Изменить стиль страницы

— Расскажи мне про того проповедника, — попросил Дикки.

Джеймс оглянулся на мальчика, с трудом оторвав взгляд от лица дочери.

— Про какого проповедника?

Дикки сидел паинькой, сложив ладошки на коленях, чтобы дед видел, как хорошо он себя ведет.

— Ну, сам знаешь. Проповедник Дьюи и герой.

— А-а, — кивнул Джеймс. — Про это? — Он откинулся на сиденье, как бы освобождая место для рассказа. — В воскресенье назавтра после битвы за форт Тайкондерога, когда Итен Аллен побил британца маневром с тыла, а для этого ему понадобилось вскарабкаться чуть не на отвесную скалу, да еще пушки с собой поднять, дело невозможное, всякий скажет, а этот прохвост, этот кремень-человек, Итен Аллен, был еще и выпивши, — так вот, назавтра Джедидия Дьюи у себя с кафедры произносил длинную молитву и в ней благодарил за победу у Тайкондероги одного только Всевышнего. Итену Аллену это было очень уж обидно, он вскочил на ноги, во весь свой высоченный рост — шесть футов шесть дюймов в нем было, — и кричит проповеднику: «Преподобный Дьюи! Преподобный Дьюи!» И в третий раз: «Преподобный Дьюи!» Джедидия глазами захлопал, опомнился, очнулся от экстаза, спрашивает: «Да, сэр?» А Итен Аллен ему: «Будьте добры доложить Всевышнему, что я тоже там был».

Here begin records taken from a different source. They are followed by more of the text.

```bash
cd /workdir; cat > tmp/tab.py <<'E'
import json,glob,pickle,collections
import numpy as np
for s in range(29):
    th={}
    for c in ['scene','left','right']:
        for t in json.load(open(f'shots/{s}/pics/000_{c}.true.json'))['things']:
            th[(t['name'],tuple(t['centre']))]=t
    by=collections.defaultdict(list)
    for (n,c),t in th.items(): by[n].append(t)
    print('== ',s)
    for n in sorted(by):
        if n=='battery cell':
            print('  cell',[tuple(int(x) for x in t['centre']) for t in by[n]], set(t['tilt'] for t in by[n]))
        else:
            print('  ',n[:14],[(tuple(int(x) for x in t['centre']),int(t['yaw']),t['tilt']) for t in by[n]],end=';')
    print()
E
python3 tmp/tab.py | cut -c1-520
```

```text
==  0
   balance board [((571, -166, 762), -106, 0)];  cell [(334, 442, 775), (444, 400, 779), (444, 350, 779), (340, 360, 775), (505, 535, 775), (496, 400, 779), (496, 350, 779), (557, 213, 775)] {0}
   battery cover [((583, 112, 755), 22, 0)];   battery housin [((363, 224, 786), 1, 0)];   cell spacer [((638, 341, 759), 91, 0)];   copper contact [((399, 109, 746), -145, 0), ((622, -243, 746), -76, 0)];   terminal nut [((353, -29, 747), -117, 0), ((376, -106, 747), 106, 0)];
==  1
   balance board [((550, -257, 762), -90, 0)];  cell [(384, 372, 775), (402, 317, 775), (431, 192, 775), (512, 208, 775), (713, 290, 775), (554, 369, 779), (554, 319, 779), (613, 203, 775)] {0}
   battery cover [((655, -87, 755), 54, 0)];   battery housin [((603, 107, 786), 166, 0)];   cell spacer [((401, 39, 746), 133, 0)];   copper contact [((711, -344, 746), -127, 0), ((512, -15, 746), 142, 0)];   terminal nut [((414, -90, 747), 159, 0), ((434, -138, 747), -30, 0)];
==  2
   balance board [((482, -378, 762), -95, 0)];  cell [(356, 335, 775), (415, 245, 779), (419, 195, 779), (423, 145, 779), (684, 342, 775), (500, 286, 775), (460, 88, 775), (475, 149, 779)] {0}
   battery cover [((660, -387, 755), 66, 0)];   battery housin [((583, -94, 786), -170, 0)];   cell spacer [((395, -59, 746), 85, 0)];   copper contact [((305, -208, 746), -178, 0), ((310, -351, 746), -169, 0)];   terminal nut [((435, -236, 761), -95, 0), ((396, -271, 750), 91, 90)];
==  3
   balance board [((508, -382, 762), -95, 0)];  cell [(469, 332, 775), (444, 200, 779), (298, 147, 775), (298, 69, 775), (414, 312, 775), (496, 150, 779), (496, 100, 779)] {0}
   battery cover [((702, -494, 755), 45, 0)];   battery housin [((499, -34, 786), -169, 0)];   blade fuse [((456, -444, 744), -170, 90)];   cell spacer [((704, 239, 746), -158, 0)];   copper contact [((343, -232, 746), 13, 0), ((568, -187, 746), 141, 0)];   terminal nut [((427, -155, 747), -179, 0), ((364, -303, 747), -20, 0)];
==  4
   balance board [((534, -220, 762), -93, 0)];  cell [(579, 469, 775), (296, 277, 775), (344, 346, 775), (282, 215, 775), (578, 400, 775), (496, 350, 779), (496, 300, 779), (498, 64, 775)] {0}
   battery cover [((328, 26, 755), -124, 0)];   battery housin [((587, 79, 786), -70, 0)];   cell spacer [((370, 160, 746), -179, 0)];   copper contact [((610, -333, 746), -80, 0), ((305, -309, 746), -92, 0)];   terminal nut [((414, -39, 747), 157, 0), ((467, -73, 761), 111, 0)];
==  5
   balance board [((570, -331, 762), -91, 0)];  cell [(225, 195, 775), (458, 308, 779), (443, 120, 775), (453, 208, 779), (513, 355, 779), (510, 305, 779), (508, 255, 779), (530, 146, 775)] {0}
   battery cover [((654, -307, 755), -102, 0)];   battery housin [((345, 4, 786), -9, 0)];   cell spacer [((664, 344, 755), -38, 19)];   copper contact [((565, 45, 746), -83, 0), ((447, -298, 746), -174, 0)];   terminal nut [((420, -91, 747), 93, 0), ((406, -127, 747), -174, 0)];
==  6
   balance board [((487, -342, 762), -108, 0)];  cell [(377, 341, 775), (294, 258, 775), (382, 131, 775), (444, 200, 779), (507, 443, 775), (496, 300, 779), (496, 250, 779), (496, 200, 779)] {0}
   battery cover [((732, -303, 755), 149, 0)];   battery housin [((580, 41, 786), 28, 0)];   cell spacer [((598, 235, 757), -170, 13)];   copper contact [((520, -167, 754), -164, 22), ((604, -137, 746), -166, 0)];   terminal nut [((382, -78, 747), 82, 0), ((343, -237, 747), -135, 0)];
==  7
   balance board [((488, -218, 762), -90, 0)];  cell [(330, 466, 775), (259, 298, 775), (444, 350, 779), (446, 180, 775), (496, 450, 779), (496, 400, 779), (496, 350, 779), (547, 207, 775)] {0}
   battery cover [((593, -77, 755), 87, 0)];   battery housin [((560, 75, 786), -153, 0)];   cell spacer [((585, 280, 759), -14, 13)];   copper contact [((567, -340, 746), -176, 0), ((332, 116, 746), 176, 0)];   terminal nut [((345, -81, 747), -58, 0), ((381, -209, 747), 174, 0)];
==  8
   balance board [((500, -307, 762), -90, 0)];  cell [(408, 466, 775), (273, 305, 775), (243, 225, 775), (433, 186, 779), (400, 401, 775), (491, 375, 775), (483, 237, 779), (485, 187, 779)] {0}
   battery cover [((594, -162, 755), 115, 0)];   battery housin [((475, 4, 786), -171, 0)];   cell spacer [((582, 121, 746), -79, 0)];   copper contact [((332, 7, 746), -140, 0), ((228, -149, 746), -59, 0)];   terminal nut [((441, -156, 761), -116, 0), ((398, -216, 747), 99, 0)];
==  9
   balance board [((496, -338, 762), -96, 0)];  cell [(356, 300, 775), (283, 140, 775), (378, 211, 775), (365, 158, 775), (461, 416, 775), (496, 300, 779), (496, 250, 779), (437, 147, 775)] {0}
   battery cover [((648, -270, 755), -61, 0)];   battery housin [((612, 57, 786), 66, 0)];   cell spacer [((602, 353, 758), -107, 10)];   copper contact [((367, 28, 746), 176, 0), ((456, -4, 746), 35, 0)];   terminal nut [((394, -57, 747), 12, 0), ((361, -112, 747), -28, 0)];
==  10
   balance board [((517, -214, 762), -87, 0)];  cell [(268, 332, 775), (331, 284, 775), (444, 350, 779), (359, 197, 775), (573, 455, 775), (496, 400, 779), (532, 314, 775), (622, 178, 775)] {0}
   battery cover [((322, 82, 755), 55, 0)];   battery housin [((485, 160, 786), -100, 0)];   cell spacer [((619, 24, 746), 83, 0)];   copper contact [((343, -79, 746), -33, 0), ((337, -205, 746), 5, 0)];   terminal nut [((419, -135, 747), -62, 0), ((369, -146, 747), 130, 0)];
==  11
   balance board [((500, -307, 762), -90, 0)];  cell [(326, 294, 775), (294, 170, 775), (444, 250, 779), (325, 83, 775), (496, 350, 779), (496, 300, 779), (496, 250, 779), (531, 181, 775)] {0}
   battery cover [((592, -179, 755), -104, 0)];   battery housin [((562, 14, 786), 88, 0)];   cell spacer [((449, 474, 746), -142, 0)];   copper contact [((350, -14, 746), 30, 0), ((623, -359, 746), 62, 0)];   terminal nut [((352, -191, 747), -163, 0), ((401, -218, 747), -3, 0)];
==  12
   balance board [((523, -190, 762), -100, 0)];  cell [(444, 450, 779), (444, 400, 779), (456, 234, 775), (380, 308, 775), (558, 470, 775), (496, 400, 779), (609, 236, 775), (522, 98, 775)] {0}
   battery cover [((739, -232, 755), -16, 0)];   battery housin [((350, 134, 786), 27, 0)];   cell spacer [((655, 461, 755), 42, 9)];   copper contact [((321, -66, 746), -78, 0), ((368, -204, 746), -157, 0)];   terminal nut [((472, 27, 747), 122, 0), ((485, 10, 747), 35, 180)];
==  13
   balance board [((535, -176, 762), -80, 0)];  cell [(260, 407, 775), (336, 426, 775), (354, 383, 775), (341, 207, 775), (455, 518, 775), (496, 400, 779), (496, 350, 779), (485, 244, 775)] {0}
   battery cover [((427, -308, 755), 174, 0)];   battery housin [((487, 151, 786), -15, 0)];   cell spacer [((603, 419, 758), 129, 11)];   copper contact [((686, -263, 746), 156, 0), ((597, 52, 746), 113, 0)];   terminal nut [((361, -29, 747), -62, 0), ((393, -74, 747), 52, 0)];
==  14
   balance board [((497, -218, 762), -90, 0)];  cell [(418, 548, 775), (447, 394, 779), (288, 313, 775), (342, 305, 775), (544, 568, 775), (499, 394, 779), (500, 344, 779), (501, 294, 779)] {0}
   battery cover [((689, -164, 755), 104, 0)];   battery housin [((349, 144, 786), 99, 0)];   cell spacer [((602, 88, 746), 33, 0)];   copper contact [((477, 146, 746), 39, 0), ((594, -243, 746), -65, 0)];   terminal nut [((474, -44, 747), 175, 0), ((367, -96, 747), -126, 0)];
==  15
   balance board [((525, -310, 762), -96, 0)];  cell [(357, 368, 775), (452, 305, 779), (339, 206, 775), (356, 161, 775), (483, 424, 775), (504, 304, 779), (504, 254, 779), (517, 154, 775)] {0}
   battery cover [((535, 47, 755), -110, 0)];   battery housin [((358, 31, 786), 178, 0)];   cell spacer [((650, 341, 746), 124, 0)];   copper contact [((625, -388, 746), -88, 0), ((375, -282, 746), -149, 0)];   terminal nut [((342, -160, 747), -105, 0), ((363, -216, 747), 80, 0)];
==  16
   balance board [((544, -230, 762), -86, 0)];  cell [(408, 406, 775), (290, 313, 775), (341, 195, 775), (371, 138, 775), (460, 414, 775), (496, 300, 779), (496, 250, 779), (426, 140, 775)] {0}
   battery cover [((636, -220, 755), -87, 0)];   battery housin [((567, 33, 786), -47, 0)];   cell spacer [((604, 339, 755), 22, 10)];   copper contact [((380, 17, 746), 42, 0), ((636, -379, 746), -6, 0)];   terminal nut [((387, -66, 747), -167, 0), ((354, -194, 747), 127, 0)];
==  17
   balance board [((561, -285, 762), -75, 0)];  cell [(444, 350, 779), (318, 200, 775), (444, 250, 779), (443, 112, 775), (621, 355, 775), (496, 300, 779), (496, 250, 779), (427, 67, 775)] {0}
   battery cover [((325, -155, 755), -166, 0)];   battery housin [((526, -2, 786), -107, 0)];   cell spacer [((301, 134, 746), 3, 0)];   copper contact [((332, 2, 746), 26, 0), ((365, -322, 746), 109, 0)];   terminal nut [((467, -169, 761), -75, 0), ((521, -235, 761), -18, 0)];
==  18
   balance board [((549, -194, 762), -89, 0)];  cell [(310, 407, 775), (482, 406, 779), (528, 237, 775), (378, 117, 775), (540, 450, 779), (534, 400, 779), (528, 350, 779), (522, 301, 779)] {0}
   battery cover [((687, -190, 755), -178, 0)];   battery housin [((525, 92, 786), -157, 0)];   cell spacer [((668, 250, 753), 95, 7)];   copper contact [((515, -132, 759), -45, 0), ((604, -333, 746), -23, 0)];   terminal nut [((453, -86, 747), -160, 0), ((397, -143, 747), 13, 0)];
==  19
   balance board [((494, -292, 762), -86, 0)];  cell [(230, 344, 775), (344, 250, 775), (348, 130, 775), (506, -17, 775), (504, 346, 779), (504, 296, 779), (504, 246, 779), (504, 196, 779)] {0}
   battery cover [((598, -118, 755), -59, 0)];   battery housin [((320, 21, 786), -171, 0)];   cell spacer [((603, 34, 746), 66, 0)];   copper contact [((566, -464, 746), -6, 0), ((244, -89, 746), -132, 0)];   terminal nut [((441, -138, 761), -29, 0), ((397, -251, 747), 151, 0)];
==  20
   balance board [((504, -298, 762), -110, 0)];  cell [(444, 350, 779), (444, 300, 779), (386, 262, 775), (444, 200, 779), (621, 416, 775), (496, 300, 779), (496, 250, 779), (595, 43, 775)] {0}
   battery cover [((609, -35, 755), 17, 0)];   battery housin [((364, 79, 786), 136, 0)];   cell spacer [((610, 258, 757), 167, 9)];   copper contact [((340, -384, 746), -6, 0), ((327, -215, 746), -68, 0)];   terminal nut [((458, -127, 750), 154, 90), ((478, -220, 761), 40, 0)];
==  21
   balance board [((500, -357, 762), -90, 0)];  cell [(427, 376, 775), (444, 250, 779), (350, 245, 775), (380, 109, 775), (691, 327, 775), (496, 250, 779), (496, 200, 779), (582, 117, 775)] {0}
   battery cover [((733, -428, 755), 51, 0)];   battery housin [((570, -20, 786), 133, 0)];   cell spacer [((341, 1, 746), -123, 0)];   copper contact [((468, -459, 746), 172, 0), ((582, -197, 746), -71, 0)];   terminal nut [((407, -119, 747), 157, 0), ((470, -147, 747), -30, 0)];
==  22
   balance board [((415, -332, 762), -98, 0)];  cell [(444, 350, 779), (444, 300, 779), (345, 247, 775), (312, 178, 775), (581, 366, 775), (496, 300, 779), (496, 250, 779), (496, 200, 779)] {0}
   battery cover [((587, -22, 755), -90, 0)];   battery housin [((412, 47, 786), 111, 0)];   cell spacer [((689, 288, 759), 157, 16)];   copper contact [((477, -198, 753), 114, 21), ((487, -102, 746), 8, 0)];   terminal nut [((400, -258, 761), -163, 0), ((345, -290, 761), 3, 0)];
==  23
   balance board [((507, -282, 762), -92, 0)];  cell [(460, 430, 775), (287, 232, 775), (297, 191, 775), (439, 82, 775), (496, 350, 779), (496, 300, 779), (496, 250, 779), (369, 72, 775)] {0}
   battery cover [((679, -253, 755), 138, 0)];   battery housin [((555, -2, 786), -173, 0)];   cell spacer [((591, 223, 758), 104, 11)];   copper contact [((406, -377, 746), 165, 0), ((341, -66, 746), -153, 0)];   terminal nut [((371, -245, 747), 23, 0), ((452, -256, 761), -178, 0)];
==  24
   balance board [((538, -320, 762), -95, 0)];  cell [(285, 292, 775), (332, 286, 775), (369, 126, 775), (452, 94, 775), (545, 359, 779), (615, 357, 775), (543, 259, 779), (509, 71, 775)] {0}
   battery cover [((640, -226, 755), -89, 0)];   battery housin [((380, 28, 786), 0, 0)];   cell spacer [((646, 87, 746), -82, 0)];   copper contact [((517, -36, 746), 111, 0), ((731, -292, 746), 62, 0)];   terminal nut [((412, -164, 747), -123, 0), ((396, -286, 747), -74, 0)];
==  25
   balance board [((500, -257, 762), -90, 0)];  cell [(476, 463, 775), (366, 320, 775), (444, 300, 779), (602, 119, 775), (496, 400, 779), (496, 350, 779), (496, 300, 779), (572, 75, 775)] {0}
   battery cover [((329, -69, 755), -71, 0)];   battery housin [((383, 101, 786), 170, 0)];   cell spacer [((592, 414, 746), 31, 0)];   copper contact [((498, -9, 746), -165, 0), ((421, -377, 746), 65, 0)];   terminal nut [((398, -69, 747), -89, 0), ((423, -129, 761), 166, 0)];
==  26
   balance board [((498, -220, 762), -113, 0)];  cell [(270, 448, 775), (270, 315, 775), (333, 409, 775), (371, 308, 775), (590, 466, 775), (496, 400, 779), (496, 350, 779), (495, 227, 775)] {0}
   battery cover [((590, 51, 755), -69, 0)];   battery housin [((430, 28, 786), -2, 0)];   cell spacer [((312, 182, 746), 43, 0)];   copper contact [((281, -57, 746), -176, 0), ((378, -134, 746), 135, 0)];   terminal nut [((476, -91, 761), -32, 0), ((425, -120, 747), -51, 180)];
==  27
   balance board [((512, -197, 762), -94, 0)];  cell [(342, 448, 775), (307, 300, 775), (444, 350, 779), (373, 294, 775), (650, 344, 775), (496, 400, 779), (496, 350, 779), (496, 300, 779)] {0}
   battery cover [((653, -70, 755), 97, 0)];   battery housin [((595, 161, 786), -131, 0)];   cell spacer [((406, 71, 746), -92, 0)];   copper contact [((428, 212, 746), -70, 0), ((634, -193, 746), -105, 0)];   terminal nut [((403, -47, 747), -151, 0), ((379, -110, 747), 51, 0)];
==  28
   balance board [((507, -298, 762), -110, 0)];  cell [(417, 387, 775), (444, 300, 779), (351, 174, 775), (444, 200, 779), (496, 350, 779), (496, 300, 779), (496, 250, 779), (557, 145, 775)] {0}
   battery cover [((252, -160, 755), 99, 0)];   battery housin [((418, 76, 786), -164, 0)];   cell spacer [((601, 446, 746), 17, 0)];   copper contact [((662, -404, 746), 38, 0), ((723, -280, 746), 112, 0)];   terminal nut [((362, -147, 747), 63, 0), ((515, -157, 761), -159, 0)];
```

Дикки, как всегда, рассмеялся — Джеймс допускал, что по доброте сердечной.

— И как же считается, это все правда? — спросил Льюис.

— Про Итена Аллена что ни рассказывают, все правда, — ответил Джеймс. — На то он и герой.

6

Причин, побудивших старуху выйти наконец из комнаты, было несколько, из них та, что войну она — формально по крайней мере — выиграла, была последней. Она ее, в общем-то, даже и не заметила, свою победу. Джеймс поднялся в ванную и, проходя на обратном пути мимо ее двери — Льюис малярничал, и дверь была отперта, он объяснил, что иначе не может ободрать всю краску, так что пусть она, пожалуйста, дверь откроет, — Джеймс подошел и сказал:

— Эд Томас говорит, что телевизор — замечательное изобретение. Выборы смотреть. Я об этом как-то не думал... А он плох, Эд. Сам он так считает, что не выкарабкается.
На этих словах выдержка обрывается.